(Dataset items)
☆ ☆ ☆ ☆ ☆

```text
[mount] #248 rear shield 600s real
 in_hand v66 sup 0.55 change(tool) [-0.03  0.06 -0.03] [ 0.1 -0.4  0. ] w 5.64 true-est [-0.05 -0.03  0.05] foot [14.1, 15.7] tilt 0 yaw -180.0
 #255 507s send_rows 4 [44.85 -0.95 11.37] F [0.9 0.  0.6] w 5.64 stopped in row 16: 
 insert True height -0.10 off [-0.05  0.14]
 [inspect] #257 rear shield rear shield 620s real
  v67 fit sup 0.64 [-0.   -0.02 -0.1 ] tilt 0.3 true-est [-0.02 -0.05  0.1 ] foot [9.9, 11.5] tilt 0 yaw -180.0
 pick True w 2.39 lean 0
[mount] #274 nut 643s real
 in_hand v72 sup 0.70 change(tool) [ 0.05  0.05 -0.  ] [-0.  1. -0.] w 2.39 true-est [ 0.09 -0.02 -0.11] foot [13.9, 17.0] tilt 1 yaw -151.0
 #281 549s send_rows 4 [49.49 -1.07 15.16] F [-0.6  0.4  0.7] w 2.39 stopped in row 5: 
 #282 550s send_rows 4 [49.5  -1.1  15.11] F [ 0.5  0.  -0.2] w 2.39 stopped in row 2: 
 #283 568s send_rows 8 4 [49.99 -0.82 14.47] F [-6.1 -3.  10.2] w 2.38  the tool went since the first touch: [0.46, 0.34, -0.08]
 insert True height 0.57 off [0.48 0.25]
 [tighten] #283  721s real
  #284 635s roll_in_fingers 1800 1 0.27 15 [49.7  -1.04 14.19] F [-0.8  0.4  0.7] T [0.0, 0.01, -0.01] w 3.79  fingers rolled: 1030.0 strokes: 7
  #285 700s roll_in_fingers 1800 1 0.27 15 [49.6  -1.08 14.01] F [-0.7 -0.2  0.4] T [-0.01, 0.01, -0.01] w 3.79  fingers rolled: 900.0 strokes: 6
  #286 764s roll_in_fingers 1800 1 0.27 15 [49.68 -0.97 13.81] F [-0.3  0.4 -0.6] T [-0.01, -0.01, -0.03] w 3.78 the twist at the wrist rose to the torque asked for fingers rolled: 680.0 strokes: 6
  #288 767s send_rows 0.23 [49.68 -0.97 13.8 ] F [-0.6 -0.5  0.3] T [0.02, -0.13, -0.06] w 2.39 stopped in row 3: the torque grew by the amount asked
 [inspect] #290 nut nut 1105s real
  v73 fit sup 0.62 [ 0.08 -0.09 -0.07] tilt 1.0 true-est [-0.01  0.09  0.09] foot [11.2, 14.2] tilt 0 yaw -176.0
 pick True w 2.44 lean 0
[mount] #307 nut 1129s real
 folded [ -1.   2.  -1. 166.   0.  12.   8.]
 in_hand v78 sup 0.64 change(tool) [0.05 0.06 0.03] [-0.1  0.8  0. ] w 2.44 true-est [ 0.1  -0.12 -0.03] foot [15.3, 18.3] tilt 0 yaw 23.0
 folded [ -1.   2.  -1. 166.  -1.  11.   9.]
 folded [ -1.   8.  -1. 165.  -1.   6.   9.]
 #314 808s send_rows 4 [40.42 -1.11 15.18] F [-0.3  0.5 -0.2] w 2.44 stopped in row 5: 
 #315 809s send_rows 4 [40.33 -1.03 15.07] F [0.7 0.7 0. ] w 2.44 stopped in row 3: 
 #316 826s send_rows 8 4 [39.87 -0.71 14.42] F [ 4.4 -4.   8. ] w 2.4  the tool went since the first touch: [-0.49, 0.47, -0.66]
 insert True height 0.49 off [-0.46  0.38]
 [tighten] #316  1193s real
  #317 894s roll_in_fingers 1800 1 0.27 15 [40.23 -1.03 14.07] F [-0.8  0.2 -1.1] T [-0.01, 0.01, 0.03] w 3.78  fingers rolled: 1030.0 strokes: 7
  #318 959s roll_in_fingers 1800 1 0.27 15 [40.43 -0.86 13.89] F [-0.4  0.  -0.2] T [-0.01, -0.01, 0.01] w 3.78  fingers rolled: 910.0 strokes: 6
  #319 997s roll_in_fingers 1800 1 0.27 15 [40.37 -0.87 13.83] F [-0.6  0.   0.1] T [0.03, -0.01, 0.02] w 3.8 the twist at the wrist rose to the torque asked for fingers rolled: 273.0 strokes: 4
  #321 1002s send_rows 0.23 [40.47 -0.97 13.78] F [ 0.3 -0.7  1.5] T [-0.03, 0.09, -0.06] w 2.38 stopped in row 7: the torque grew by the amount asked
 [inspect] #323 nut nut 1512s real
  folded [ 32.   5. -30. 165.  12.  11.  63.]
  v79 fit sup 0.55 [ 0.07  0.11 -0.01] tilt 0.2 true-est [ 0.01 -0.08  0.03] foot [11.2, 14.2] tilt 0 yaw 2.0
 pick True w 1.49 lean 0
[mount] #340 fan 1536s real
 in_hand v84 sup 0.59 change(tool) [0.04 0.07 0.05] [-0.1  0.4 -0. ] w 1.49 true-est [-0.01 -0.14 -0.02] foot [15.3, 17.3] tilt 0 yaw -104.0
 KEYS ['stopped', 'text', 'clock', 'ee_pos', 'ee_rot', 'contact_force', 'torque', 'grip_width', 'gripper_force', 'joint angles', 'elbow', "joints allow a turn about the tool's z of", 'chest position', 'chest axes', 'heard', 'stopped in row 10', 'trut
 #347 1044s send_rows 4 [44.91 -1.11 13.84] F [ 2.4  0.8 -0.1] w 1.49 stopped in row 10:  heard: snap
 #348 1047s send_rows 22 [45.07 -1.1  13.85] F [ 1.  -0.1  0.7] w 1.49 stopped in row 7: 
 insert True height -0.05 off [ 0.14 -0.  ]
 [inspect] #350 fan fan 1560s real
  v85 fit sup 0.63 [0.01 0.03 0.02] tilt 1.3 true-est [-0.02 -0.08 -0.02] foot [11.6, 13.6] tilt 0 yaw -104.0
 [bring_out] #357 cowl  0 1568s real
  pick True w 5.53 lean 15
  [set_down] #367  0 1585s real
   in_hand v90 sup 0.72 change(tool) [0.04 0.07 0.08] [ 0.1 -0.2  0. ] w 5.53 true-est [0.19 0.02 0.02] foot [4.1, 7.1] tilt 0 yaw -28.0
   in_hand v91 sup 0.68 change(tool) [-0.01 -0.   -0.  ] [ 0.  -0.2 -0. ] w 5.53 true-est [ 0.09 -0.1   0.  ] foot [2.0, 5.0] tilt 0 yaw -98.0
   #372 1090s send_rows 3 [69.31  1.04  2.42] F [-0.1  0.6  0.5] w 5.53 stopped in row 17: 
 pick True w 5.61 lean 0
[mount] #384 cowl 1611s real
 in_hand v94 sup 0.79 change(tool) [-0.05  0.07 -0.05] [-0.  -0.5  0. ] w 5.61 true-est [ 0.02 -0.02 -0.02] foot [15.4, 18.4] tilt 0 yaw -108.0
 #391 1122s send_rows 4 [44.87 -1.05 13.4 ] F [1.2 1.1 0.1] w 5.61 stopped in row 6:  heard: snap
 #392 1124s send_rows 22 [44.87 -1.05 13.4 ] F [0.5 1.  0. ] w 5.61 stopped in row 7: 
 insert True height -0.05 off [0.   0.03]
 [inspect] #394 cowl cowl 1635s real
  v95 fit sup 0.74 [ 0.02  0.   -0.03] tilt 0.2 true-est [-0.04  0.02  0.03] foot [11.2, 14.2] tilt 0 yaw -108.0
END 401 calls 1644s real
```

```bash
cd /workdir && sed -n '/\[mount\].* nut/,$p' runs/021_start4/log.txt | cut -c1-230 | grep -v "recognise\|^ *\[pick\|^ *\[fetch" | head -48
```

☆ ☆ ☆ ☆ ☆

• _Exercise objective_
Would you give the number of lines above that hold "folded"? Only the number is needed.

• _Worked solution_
4